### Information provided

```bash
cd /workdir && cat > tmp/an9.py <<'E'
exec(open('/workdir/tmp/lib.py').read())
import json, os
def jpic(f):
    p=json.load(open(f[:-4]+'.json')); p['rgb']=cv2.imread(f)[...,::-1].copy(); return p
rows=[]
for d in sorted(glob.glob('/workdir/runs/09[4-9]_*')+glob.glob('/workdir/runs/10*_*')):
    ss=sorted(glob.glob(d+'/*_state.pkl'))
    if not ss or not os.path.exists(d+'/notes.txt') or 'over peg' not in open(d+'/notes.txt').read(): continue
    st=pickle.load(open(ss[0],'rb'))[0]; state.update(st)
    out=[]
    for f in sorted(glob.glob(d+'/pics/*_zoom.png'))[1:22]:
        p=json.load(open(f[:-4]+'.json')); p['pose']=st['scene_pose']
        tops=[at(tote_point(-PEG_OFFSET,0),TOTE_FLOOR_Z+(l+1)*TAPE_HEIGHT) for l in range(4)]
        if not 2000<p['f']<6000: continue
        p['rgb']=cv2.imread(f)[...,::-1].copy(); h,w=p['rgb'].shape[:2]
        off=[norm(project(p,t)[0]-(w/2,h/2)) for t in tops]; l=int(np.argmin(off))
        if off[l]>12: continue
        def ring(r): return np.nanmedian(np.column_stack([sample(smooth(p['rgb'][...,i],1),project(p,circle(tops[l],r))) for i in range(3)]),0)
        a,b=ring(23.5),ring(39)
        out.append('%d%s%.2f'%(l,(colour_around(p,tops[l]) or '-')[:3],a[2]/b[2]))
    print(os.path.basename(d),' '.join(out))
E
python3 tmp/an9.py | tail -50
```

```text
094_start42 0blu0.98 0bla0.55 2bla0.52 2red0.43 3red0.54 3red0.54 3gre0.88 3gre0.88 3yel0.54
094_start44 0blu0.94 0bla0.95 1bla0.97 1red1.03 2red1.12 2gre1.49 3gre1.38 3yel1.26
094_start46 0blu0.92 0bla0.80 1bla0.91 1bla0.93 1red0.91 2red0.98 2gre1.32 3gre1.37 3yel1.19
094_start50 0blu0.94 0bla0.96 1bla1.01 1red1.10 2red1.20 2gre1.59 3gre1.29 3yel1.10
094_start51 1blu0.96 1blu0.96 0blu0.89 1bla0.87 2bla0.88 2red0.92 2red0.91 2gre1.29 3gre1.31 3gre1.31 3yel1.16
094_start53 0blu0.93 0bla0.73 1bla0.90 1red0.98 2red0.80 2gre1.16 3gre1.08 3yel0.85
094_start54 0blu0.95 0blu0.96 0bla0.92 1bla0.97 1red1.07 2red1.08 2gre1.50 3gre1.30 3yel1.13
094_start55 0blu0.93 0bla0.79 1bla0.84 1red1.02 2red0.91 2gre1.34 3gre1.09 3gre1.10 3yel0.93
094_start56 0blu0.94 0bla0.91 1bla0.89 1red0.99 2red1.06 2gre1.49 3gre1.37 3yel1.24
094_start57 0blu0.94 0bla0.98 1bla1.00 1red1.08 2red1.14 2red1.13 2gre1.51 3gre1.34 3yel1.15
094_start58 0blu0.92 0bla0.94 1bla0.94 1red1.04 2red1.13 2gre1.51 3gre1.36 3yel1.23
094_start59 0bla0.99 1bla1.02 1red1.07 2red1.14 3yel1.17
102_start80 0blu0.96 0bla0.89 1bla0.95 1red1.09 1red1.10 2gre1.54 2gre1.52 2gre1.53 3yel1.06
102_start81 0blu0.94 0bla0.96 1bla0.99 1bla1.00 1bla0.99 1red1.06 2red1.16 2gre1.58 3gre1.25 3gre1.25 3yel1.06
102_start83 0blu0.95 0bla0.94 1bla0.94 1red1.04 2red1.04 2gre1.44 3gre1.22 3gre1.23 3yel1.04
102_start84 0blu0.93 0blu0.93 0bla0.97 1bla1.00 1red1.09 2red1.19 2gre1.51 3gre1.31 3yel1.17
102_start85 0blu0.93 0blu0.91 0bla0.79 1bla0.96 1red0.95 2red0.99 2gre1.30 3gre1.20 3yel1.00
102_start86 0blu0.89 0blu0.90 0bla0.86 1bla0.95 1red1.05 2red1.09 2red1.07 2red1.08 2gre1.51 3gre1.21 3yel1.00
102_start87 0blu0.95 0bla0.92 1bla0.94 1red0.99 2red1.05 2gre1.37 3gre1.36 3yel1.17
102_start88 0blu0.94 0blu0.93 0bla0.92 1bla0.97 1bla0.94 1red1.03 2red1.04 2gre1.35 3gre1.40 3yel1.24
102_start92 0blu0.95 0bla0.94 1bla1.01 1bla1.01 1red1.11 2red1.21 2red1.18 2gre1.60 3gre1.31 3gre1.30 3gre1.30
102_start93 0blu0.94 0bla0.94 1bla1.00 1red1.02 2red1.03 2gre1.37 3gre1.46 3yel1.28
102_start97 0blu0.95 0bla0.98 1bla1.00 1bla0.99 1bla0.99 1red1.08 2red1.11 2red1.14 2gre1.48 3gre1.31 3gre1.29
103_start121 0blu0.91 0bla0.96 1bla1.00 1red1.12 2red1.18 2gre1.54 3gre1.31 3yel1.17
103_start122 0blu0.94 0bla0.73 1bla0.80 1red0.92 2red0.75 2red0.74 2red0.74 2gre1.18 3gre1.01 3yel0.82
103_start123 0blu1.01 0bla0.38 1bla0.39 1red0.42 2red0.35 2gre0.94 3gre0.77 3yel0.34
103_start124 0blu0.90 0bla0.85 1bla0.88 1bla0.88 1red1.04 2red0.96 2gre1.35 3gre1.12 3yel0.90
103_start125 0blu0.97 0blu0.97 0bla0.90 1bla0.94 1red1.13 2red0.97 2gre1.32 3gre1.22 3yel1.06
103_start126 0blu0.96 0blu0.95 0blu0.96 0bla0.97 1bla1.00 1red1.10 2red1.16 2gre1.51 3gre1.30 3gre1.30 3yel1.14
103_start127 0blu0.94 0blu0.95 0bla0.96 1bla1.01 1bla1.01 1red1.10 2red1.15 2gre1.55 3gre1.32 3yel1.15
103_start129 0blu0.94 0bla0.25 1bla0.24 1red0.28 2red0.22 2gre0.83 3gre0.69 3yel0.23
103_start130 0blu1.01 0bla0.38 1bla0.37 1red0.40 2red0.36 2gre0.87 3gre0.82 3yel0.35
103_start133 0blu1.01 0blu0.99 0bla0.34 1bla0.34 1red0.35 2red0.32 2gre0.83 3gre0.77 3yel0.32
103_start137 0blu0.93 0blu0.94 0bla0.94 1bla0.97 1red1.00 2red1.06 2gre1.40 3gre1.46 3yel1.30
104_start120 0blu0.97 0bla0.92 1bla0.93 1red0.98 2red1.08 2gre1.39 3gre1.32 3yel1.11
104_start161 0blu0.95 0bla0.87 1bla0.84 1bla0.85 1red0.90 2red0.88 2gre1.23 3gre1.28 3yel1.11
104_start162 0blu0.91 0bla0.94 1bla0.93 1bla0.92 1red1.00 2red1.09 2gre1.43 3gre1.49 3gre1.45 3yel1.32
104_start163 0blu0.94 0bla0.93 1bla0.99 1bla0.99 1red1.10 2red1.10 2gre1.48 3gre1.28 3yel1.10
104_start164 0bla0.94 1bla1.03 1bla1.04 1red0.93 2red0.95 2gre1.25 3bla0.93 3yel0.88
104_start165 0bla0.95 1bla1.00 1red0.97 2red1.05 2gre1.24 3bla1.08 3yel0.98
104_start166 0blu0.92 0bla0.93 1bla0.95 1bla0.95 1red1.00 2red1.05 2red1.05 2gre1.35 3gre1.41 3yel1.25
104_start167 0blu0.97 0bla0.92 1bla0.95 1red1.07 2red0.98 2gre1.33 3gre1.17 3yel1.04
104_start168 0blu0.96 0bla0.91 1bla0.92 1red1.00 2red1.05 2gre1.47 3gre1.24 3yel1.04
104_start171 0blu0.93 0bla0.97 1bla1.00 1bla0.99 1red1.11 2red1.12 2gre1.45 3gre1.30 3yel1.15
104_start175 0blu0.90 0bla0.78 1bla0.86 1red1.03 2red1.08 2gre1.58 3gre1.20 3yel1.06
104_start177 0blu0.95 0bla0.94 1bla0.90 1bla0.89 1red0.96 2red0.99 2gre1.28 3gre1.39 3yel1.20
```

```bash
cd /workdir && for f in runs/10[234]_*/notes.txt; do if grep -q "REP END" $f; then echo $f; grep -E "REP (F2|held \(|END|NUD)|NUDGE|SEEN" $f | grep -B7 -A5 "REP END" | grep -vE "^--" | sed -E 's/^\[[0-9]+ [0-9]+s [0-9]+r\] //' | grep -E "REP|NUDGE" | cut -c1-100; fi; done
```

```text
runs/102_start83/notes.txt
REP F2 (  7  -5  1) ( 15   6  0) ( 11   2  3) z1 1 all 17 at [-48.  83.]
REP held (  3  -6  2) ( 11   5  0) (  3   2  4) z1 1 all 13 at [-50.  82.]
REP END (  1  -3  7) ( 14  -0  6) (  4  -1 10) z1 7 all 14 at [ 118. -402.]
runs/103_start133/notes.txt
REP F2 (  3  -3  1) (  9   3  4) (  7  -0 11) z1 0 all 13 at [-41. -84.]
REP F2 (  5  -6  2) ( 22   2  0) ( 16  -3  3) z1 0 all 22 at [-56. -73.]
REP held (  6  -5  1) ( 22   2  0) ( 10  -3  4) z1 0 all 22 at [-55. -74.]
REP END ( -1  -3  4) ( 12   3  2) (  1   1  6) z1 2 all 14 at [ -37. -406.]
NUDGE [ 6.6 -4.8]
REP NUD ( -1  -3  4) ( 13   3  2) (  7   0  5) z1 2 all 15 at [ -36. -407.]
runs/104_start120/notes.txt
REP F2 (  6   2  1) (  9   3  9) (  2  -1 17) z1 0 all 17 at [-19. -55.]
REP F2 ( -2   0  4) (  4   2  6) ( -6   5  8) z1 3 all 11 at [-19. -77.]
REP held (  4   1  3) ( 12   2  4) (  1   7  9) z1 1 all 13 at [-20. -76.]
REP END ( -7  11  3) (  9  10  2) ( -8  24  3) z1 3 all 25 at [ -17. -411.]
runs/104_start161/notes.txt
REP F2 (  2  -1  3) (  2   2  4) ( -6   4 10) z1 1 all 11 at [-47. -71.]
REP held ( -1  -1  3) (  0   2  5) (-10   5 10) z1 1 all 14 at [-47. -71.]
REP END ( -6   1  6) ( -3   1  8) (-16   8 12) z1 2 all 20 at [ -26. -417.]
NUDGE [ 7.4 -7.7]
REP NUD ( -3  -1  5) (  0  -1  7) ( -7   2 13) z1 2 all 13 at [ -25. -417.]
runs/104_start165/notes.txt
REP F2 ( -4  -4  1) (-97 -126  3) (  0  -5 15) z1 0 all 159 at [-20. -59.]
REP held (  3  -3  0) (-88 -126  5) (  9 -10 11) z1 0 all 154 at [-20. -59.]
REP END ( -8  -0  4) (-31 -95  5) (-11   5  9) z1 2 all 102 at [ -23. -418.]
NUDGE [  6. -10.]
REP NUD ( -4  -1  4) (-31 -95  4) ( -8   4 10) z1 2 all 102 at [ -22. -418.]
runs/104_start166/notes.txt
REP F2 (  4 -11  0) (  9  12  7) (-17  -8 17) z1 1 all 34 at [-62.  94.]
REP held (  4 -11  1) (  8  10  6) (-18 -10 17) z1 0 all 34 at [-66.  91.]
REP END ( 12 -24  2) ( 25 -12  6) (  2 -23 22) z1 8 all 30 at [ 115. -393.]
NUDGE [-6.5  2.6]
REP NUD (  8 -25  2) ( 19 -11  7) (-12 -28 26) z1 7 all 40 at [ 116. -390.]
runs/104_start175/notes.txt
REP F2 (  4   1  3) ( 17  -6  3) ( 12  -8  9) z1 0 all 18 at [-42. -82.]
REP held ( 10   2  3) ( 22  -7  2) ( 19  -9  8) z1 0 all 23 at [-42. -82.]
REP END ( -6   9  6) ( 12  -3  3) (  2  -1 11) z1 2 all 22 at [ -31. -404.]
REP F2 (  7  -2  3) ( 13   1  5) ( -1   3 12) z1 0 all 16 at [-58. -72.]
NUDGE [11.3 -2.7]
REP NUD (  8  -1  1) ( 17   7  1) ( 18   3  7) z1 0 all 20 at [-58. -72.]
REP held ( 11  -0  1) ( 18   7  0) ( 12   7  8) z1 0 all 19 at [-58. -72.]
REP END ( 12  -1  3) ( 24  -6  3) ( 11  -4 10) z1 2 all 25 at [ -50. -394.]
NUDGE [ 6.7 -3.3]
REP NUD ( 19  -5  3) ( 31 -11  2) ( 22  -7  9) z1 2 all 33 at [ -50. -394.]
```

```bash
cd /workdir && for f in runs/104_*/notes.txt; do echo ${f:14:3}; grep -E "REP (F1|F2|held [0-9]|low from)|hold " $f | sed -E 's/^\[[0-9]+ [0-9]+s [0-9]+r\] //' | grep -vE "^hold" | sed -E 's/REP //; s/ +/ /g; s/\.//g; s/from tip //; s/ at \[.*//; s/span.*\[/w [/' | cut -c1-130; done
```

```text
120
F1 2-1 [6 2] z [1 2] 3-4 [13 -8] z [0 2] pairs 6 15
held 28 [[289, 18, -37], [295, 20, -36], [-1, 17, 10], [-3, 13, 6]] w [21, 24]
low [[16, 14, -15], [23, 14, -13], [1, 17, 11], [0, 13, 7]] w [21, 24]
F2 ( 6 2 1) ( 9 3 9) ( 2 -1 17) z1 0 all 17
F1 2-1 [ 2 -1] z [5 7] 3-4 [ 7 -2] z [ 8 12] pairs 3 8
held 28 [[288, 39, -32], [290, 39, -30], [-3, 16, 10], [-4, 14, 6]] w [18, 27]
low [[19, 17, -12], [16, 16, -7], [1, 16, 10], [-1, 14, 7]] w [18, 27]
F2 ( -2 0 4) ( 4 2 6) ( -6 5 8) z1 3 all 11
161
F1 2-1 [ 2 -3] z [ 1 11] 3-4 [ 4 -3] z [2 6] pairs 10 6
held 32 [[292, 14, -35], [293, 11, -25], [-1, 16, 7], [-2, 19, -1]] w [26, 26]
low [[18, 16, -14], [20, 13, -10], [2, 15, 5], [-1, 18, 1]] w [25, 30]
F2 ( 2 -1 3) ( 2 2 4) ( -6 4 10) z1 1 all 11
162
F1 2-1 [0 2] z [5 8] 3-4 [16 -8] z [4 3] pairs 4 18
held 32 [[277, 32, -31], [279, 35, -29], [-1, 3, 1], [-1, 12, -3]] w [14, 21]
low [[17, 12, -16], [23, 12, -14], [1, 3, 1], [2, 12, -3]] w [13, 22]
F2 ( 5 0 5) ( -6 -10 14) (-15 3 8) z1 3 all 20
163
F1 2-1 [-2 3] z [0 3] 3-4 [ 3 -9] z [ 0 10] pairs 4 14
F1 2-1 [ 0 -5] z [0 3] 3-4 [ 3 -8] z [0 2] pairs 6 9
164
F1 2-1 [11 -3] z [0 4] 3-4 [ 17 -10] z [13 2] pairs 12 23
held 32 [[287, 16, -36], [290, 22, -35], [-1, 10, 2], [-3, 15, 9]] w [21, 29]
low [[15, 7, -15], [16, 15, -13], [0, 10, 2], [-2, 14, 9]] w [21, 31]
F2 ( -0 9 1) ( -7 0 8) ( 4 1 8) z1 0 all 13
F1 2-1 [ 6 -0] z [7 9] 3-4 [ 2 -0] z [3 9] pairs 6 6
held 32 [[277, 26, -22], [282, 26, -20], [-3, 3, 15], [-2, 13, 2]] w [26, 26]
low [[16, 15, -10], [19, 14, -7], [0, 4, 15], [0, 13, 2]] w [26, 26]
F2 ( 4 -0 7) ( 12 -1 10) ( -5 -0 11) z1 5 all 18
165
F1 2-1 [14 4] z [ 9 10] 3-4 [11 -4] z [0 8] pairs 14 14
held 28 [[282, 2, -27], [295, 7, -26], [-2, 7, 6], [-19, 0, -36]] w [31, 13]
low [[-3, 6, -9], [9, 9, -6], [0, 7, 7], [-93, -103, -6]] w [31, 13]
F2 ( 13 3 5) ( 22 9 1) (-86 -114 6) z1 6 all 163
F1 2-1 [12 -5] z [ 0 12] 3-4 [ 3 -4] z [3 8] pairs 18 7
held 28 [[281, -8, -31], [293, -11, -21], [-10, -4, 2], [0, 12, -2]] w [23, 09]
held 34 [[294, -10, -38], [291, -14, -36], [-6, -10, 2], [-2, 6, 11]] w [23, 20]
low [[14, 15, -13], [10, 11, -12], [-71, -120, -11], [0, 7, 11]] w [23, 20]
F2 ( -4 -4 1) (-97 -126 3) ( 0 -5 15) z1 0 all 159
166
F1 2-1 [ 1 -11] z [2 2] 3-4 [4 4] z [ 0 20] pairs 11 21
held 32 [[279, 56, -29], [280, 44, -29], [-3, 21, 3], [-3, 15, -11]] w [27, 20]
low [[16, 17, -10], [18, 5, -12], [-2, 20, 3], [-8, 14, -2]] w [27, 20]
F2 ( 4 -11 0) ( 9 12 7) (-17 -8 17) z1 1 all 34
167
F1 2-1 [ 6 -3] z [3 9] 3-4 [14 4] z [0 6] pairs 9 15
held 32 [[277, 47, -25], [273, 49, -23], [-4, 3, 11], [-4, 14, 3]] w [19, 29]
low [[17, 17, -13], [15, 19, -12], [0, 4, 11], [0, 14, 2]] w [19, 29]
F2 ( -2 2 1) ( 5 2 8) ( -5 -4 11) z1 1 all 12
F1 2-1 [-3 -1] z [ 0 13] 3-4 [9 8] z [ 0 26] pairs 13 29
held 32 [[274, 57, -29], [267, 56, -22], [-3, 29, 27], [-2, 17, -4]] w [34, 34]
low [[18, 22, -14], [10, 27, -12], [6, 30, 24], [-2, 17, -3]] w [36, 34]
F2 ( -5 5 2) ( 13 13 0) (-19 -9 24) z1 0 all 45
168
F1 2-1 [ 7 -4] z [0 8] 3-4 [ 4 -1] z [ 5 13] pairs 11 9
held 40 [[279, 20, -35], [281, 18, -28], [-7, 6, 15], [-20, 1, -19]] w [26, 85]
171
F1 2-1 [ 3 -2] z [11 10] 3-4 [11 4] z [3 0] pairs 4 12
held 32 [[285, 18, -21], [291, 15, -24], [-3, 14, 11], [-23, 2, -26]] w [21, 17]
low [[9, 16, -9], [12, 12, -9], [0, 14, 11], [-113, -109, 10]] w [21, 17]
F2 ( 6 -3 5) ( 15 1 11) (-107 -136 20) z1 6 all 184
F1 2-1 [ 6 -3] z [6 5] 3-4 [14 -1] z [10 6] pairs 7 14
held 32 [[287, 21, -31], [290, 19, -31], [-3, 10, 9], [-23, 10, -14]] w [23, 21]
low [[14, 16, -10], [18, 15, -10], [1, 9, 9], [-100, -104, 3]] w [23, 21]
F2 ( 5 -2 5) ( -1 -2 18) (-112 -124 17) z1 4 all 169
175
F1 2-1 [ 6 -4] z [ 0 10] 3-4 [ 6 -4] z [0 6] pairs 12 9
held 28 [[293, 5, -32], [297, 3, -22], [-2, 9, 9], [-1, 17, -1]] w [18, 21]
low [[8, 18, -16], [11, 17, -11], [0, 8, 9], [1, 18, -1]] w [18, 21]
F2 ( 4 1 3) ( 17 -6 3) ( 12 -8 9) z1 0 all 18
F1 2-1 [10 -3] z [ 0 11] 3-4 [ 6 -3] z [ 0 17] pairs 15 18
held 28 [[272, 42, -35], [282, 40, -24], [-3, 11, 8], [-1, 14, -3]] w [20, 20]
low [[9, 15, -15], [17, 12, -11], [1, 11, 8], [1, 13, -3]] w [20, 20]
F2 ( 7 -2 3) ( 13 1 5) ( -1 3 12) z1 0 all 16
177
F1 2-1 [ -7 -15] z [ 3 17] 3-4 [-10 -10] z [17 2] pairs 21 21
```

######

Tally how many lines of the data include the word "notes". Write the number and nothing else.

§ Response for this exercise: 10